Category | Sans-serif |
---|---|
Classification | Geometric sans-serif |
Designer(s) | Herb Lubalin, Tom Carnase |
Foundry | International Typeface Corporation |
Date released | 1970-1977 |
ITC Avant Garde Gothic is a font family based on the logo font used in the Avant Garde magazine. Herb Lubalin devised the logo concept and its companion headline typeface, and then he and Tom Carnase, a partner in Lubalin's design firm, worked together to transform the idea into a full-fledged typeface.
The condensed fonts were drawn by Ed Benguiat in 1974, and the obliques were designed by André Gürtler, Erich Gschwind and Christian Mengelt in 1977.
The original designs include one version for setting headlines and one for text copy. However, in the initial digitization, only the text design was chosen, and the ligatures and alternate characters were not included.
The font family consists of 5 weights (4 for condensed), with complementary obliques for widest width fonts.

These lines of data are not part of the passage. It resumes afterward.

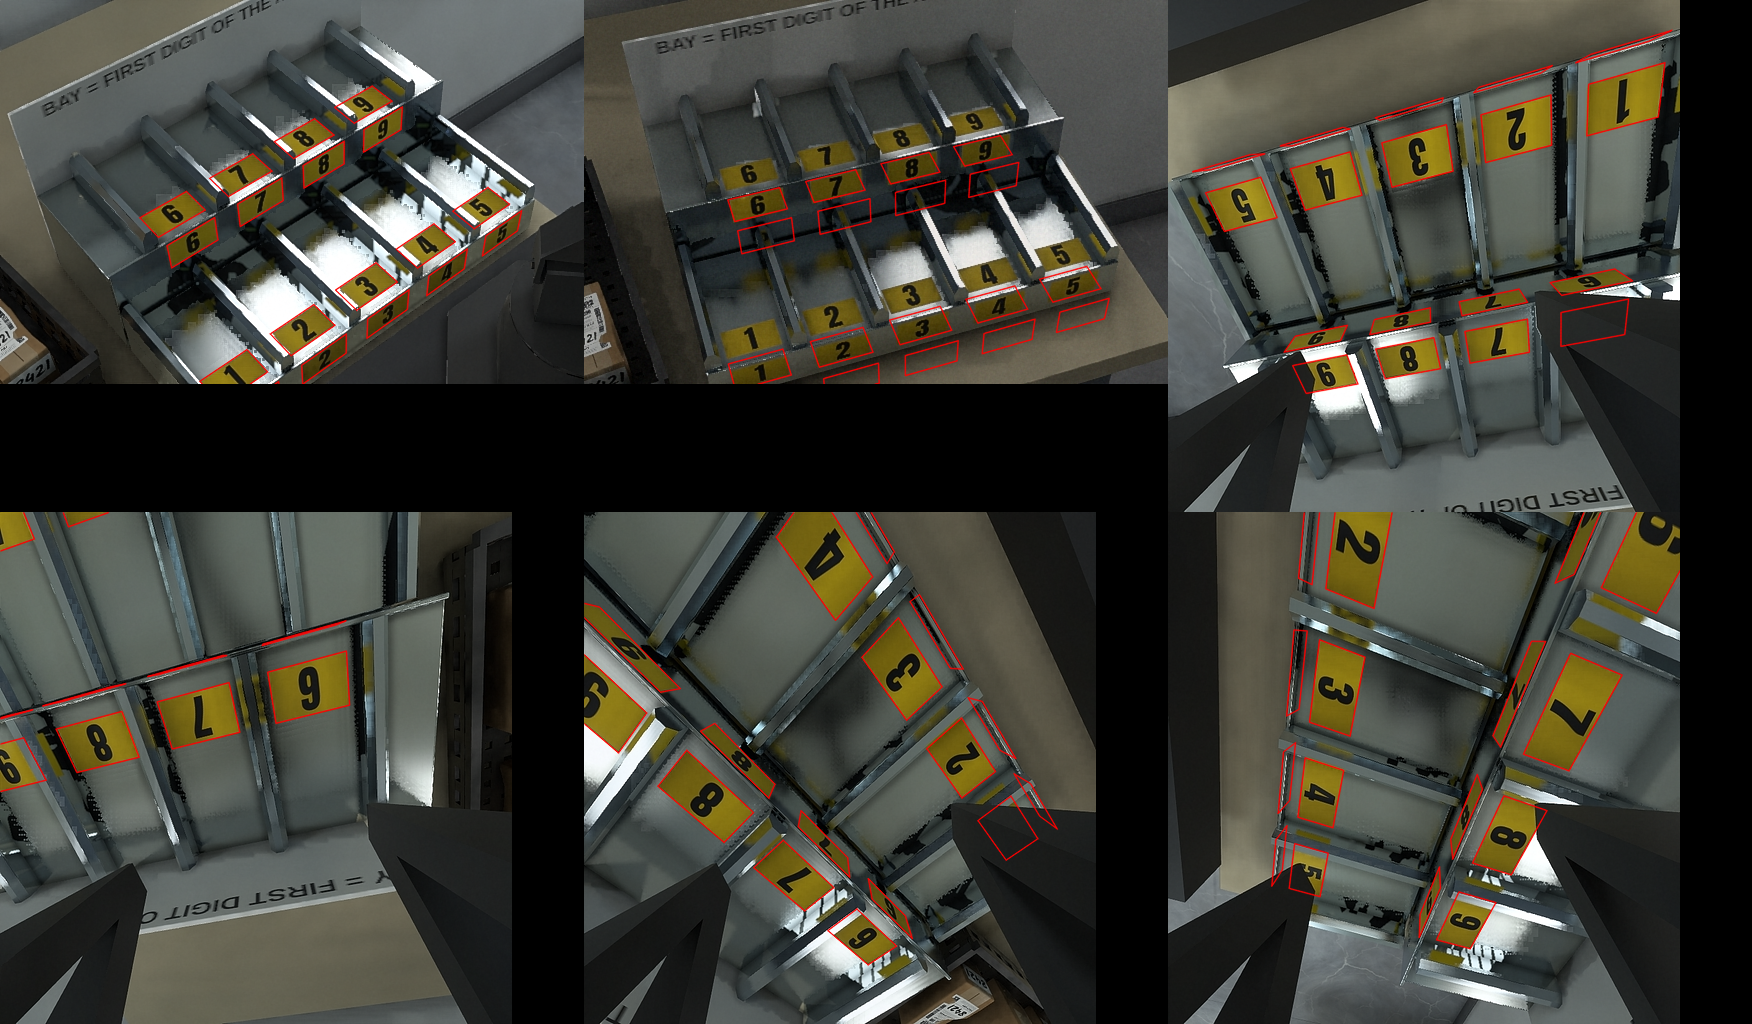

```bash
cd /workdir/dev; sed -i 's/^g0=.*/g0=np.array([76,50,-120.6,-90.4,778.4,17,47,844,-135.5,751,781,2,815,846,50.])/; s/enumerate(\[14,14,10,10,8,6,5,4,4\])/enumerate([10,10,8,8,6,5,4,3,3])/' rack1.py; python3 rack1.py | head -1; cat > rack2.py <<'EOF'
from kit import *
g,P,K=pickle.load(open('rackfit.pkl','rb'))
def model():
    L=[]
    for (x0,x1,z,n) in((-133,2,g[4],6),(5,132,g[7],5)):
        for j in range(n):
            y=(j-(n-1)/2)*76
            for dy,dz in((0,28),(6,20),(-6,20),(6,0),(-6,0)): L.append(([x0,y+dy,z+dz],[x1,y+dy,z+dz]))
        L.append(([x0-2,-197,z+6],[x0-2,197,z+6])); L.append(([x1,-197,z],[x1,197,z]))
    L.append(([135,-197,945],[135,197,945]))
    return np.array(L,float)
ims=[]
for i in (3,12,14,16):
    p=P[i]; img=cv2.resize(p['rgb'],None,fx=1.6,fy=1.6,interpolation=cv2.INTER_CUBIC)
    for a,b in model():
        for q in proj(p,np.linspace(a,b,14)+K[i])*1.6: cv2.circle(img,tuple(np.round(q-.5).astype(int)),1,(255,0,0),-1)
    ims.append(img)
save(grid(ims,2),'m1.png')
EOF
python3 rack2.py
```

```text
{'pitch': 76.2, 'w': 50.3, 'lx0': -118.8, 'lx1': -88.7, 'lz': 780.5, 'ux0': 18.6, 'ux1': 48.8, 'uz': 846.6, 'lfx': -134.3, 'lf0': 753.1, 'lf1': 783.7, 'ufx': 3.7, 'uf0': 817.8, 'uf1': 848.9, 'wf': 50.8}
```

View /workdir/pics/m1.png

When ITC released the OpenType version of the font, the original 33 alternate characters and ligatures, plus extra characters were included.
Elsner+Flake also issued the ligatures and alternate characters separately as Avant Garde Gothic Alternate.
ITC Avant Garde was never cast into actual foundry type, appearing first only in cold type. Alphatype, Autologic, Berthold, Compugraphic, Dymo, Star/Photon, Harris, Mergenthaler, MGD Graphic Systems, and Varityper all sold the face under the name Avant Garde, while Graphic Systems Inc. offered the face as Suave.
It is an OpenType version sold by Adobe. The font family consists of 5 weights, with complementary obliques for all weights and widths. It supports Adobe Western 2 character set. However, the alternate characters, ligatures (except linguistic), and extra characters found in the ITC fonts are not included.
It is a version with Cyrillic support from ParaType. Cyrillic glyphs were developed at ParaType (ParaGraph) in 1993 by Vladimir Yefimov. Alternates and ligatures were added in 2008 by Olga Umpeleva.